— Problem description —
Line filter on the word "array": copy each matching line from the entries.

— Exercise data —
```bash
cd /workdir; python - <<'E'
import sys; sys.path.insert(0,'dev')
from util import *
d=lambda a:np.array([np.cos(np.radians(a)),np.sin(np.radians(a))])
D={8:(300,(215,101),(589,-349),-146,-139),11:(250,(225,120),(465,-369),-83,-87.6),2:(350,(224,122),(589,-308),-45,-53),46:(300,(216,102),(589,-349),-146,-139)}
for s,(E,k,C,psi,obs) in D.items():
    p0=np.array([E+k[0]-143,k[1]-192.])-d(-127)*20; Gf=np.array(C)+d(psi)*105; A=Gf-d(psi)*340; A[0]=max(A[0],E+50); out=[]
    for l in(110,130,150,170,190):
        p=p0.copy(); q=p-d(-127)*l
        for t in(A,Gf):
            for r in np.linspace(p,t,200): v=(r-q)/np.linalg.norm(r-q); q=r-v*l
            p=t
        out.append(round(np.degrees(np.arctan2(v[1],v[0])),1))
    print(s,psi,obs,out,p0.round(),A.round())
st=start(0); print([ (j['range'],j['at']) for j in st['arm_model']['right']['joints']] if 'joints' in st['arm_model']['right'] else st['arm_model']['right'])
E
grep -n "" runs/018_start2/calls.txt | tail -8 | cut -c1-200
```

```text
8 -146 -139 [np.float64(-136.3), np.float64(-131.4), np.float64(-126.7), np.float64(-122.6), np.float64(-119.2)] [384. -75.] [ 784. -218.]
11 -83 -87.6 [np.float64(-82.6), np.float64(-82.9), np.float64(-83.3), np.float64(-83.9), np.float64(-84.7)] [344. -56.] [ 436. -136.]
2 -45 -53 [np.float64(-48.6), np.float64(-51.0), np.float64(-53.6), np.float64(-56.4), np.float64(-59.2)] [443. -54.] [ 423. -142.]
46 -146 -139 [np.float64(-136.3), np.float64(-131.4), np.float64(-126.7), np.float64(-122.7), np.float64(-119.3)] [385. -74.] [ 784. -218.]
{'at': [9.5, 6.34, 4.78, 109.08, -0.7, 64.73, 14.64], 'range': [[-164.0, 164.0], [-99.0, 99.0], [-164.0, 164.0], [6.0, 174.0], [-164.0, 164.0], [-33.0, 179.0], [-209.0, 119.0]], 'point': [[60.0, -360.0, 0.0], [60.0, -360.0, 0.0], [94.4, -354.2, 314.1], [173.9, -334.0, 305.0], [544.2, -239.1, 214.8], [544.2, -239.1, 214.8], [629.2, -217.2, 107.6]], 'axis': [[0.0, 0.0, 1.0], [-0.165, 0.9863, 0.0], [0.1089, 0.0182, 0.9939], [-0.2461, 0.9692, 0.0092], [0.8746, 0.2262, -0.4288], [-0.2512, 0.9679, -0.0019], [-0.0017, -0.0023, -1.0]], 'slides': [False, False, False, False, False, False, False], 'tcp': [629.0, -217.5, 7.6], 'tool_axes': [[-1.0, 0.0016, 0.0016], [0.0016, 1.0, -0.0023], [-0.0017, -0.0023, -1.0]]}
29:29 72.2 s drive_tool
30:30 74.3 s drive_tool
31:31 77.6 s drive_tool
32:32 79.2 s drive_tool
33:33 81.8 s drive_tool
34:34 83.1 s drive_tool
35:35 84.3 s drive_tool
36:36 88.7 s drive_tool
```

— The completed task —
d=lambda a:np.array([np.cos(np.radians(a)),np.sin(np.radians(a))])
    p0=np.array([E+k[0]-143,k[1]-192.])-d(-127)*20; Gf=np.array(C)+d(psi)*105; A=Gf-d(psi)*340; A[0]=max(A[0],E+50); out=[]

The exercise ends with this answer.